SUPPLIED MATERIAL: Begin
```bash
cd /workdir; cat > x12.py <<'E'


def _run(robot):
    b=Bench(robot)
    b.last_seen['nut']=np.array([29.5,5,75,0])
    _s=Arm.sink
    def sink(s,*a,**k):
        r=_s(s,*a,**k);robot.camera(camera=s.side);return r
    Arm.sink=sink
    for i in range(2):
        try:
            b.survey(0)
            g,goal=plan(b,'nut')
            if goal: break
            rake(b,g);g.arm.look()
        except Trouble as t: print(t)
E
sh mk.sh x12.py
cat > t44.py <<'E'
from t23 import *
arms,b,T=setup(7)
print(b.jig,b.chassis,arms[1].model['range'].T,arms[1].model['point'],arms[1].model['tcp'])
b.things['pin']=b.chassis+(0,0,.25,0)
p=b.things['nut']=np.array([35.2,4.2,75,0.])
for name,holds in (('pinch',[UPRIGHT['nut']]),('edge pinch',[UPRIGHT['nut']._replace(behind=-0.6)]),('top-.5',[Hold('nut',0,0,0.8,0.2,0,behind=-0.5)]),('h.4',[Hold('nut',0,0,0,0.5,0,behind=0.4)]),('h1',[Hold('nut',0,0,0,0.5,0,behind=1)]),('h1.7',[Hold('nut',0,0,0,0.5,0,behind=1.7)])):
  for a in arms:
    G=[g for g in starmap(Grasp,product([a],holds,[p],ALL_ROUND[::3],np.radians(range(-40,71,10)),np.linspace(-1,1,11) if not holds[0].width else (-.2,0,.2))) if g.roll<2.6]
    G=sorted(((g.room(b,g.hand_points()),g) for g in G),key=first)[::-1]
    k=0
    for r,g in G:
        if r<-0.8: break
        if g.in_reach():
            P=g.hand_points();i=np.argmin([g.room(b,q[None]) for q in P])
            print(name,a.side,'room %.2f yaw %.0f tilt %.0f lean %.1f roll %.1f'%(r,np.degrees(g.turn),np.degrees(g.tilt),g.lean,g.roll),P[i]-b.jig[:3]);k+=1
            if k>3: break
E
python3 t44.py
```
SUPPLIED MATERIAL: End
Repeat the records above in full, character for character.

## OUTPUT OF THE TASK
```bash
cd /workdir; cat > x12.py <<'E'


def _run(robot):
    b=Bench(robot)
    b.last_seen['nut']=np.array([29.5,5,75,0])
    _s=Arm.sink
    def sink(s,*a,**k):
        r=_s(s,*a,**k);robot.camera(camera=s.side);return r
    Arm.sink=sink
    for i in range(2):
        try:
            b.survey(0)
            g,goal=plan(b,'nut')
            if goal: break
            rake(b,g);g.arm.look()
        except Trouble as t: print(t)
E
sh mk.sh x12.py
cat > t44.py <<'E'
from t23 import *
arms,b,T=setup(7)
print(b.jig,b.chassis,arms[1].model['range'].T,arms[1].model['point'],arms[1].model['tcp'])
b.things['pin']=b.chassis+(0,0,.25,0)
p=b.things['nut']=np.array([35.2,4.2,75,0.])
for name,holds in (('pinch',[UPRIGHT['nut']]),('edge pinch',[UPRIGHT['nut']._replace(behind=-0.6)]),('top-.5',[Hold('nut',0,0,0.8,0.2,0,behind=-0.5)]),('h.4',[Hold('nut',0,0,0,0.5,0,behind=0.4)]),('h1',[Hold('nut',0,0,0,0.5,0,behind=1)]),('h1.7',[Hold('nut',0,0,0,0.5,0,behind=1.7)])):
  for a in arms:
    G=[g for g in starmap(Grasp,product([a],holds,[p],ALL_ROUND[::3],np.radians(range(-40,71,10)),np.linspace(-1,1,11) if not holds[0].width else (-.2,0,.2))) if g.roll<2.6]
    G=sorted(((g.room(b,g.hand_points()),g) for g in G),key=first)[::-1]
    k=0
    for r,g in G:
        if r<-0.8: break
        if g.in_reach():
            P=g.hand_points();i=np.argmin([g.room(b,q[None]) for q in P])
            print(name,a.side,'room %.2f yaw %.0f tilt %.0f lean %.1f roll %.1f'%(r,np.degrees(g.turn),np.degrees(g.tilt),g.lean,g.roll),P[i]-b.jig[:3]);k+=1
            if k>3: break
E
python3 t44.py
```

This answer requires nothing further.